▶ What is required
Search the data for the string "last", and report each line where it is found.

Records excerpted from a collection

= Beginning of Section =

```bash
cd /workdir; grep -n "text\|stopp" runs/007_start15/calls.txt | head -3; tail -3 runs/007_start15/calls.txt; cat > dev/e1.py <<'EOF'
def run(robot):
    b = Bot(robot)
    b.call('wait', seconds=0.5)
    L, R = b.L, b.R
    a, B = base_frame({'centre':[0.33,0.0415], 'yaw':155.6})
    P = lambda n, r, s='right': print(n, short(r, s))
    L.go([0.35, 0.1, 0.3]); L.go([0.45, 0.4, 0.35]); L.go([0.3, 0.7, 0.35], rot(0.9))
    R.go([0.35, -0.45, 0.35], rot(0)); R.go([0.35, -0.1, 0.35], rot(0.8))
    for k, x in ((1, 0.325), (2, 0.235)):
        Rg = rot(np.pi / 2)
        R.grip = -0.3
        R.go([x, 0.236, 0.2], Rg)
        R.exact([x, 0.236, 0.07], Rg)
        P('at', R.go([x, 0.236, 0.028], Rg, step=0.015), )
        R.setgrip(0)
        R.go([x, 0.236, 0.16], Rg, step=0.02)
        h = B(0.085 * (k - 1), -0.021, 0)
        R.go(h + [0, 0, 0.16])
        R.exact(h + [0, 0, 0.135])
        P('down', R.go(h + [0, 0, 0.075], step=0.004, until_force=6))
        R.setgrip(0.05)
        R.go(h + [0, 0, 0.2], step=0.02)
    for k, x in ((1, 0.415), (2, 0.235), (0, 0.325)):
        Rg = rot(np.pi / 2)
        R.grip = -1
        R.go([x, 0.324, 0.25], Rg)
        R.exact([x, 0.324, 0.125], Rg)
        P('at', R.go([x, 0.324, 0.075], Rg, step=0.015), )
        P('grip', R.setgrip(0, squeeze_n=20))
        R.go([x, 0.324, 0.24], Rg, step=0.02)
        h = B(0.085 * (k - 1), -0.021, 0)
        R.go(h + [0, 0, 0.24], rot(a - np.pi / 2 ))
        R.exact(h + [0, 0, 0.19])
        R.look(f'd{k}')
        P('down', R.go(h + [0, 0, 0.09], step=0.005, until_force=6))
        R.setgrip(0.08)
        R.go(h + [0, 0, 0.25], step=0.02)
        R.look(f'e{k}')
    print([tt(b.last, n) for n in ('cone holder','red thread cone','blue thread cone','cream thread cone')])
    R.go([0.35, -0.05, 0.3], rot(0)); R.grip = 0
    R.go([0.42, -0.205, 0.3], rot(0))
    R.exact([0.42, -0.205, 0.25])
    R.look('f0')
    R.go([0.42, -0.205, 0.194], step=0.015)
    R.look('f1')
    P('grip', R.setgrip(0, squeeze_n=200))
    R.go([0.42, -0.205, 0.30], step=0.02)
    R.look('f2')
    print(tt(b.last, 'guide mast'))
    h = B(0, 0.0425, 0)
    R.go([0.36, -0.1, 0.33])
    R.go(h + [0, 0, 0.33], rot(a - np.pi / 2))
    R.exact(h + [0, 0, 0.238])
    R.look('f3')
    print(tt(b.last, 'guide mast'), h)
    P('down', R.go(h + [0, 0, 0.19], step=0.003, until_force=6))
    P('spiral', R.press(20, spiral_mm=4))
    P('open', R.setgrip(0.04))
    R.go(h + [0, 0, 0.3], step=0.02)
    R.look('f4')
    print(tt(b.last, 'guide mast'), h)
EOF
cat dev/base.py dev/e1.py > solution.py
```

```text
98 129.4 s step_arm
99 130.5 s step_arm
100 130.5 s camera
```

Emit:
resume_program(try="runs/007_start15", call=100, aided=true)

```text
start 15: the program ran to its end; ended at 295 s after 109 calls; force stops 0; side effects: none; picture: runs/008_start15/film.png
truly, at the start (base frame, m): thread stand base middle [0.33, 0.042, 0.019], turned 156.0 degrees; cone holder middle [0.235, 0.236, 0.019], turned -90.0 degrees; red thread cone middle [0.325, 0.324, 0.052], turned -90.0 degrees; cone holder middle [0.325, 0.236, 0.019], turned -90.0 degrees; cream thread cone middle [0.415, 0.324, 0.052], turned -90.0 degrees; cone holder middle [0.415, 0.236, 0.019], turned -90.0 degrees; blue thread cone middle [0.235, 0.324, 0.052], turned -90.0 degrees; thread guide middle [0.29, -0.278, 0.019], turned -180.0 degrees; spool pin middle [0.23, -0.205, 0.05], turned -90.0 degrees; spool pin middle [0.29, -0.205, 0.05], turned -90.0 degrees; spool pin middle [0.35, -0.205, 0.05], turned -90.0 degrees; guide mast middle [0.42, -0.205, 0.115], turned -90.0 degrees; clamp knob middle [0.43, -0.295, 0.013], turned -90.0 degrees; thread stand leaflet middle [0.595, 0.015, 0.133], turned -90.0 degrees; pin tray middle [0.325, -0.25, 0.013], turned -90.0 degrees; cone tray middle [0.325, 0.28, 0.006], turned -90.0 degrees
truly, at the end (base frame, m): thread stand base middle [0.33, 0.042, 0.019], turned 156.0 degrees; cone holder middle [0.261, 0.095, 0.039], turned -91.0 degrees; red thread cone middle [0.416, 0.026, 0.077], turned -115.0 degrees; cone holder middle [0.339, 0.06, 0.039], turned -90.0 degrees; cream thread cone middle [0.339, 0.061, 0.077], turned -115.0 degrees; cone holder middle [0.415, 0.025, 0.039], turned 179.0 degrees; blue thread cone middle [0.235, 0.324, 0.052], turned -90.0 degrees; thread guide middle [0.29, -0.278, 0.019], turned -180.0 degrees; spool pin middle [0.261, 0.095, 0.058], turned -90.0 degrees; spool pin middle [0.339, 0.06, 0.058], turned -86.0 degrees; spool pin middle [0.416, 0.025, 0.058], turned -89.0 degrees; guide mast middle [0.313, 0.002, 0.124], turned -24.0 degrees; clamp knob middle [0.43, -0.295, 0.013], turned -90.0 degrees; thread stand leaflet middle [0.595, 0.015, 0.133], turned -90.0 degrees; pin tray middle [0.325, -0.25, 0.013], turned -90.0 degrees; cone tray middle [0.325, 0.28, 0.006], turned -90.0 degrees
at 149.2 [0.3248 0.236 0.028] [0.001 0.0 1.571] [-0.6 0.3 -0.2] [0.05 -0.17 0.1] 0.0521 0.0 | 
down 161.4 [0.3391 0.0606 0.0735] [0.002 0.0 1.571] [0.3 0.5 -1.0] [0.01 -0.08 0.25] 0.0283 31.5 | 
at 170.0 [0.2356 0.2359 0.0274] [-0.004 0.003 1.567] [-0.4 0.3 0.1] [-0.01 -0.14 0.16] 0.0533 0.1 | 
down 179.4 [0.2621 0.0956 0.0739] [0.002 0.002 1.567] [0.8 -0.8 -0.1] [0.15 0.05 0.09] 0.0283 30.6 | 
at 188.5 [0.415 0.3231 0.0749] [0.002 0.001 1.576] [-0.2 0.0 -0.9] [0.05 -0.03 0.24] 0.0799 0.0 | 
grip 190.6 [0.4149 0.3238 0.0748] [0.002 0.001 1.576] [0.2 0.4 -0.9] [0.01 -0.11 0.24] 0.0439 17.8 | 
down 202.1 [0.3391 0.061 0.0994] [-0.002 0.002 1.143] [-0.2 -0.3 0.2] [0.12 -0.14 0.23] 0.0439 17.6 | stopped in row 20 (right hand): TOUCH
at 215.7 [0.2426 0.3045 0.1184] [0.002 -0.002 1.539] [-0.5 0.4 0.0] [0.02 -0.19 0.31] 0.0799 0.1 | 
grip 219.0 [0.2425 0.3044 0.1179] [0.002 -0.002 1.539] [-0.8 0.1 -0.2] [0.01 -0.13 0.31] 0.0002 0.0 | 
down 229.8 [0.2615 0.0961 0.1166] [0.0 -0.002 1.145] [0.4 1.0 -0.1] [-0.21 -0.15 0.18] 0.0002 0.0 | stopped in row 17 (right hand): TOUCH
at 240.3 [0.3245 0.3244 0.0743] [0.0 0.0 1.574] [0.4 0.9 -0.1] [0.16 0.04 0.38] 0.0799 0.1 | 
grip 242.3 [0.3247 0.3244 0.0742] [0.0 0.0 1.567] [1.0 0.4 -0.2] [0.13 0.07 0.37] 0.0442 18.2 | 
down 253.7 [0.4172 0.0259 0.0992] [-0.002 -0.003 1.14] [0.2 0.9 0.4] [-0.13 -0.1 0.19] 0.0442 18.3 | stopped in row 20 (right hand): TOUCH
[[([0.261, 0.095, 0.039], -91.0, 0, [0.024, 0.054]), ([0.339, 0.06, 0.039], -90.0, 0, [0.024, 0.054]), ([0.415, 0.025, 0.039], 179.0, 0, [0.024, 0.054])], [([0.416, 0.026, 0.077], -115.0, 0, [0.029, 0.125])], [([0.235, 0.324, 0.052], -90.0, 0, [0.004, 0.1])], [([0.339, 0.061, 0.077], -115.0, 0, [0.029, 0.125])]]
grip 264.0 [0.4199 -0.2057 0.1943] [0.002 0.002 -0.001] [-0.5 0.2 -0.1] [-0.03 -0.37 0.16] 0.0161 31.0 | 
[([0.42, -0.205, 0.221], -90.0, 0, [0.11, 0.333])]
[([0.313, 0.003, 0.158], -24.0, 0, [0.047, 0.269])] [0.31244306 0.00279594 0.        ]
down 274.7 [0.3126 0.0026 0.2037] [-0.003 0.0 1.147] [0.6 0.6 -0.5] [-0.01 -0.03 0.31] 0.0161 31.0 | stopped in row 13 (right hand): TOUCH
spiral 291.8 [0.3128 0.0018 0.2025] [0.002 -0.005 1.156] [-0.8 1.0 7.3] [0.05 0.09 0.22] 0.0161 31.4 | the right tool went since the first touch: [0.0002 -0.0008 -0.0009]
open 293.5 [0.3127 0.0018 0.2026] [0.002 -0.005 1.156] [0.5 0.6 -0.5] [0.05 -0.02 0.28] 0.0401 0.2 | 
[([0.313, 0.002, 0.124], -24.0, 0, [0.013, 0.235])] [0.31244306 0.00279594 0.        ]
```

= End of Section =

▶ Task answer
    print([tt(b.last, n) for n in ('cone holder','red thread cone','blue thread cone','cream thread cone')])
    print(tt(b.last, 'guide mast'))
    print(tt(b.last, 'guide mast'), h)
    print(tt(b.last, 'guide mast'), h)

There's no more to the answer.